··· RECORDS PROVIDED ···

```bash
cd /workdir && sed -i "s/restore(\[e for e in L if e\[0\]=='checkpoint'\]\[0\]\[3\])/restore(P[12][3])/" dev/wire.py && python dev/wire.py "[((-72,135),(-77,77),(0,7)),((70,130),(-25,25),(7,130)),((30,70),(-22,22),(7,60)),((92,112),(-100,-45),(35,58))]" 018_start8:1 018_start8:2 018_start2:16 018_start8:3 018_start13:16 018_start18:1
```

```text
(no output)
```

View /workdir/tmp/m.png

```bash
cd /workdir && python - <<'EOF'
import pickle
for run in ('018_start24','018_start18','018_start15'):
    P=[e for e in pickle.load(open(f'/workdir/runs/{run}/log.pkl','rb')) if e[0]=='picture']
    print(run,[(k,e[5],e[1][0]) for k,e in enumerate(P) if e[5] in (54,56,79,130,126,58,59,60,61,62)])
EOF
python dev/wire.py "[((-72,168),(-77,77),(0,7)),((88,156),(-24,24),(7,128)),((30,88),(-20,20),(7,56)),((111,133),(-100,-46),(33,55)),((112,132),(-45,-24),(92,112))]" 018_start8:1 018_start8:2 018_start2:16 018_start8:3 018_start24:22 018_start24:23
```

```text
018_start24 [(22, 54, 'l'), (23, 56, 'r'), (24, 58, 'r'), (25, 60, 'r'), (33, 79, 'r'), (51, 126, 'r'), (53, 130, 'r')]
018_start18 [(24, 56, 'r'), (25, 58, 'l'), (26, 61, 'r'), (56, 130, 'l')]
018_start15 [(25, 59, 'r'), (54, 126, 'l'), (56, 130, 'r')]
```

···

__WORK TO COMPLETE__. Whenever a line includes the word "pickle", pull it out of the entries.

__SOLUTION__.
import pickle
    P=[e for e in pickle.load(open(f'/workdir/runs/{run}/log.pkl','rb')) if e[0]=='picture']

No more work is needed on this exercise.